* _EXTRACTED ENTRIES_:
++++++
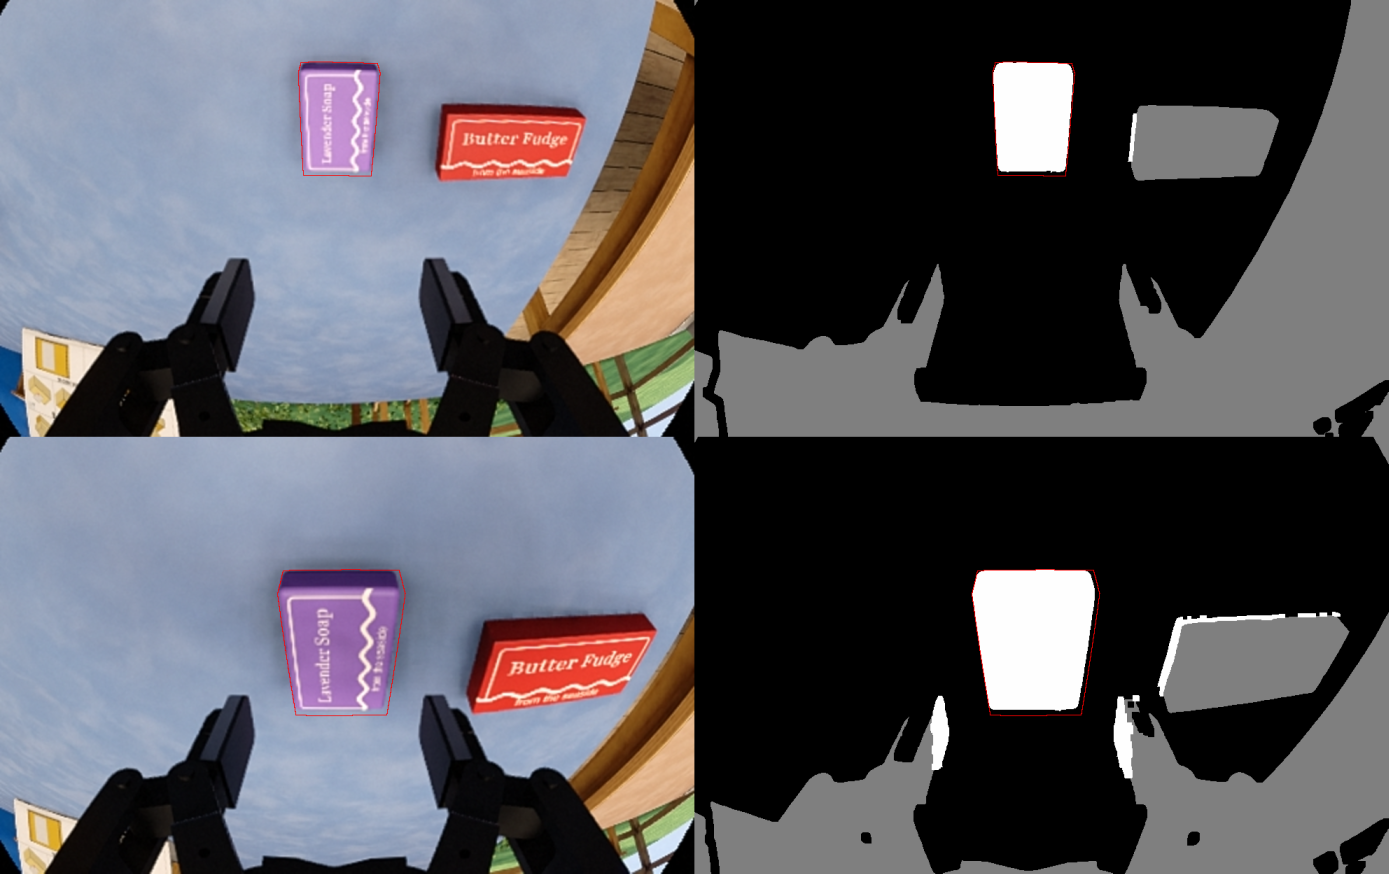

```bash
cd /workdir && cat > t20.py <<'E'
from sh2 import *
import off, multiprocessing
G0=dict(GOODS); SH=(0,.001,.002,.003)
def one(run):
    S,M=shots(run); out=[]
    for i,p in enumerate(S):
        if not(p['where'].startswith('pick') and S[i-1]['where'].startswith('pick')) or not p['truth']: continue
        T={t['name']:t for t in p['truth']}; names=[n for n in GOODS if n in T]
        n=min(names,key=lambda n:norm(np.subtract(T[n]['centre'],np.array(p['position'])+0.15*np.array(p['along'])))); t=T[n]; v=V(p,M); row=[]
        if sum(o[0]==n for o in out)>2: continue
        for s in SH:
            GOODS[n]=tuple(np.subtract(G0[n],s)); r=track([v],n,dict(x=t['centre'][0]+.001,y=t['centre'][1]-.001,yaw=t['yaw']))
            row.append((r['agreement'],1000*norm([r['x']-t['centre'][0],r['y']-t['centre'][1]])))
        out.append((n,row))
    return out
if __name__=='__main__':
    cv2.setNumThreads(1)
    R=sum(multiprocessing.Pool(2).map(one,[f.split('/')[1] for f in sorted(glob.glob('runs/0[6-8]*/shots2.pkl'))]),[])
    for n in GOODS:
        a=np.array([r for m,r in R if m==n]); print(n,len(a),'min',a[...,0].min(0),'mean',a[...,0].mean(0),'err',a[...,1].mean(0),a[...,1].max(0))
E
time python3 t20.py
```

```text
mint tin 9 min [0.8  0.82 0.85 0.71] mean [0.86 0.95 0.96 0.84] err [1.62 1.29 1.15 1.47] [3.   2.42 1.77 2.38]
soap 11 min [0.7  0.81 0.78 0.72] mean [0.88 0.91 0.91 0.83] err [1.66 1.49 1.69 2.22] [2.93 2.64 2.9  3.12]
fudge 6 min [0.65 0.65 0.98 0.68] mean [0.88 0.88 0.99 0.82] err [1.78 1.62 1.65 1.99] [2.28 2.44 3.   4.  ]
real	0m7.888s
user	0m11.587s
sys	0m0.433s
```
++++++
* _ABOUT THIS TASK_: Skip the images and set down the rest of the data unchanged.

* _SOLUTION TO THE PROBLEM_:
```bash
cd /workdir && cat > t20.py <<'E'
from sh2 import *
import off, multiprocessing
G0=dict(GOODS); SH=(0,.001,.002,.003)
def one(run):
    S,M=shots(run); out=[]
    for i,p in enumerate(S):
        if not(p['where'].startswith('pick') and S[i-1]['where'].startswith('pick')) or not p['truth']: continue
        T={t['name']:t for t in p['truth']}; names=[n for n in GOODS if n in T]
        n=min(names,key=lambda n:norm(np.subtract(T[n]['centre'],np.array(p['position'])+0.15*np.array(p['along'])))); t=T[n]; v=V(p,M); row=[]
        if sum(o[0]==n for o in out)>2: continue
        for s in SH:
            GOODS[n]=tuple(np.subtract(G0[n],s)); r=track([v],n,dict(x=t['centre'][0]+.001,y=t['centre'][1]-.001,yaw=t['yaw']))
            row.append((r['agreement'],1000*norm([r['x']-t['centre'][0],r['y']-t['centre'][1]])))
        out.append((n,row))
    return out
if __name__=='__main__':
    cv2.setNumThreads(1)
    R=sum(multiprocessing.Pool(2).map(one,[f.split('/')[1] for f in sorted(glob.glob('runs/0[6-8]*/shots2.pkl'))]),[])
    for n in GOODS:
        a=np.array([r for m,r in R if m==n]); print(n,len(a),'min',a[...,0].min(0),'mean',a[...,0].mean(0),'err',a[...,1].mean(0),a[...,1].max(0))
E
time python3 t20.py
```

```text
mint tin 9 min [0.8  0.82 0.85 0.71] mean [0.86 0.95 0.96 0.84] err [1.62 1.29 1.15 1.47] [3.   2.42 1.77 2.38]
soap 11 min [0.7  0.81 0.78 0.72] mean [0.88 0.91 0.91 0.83] err [1.66 1.49 1.69 2.22] [2.93 2.64 2.9  3.12]
fudge 6 min [0.65 0.65 0.98 0.68] mean [0.88 0.88 0.99 0.82] err [1.78 1.62 1.65 1.99] [2.28 2.44 3.   4.  ]
real	0m7.888s
user	0m11.587s
sys	0m0.433s
```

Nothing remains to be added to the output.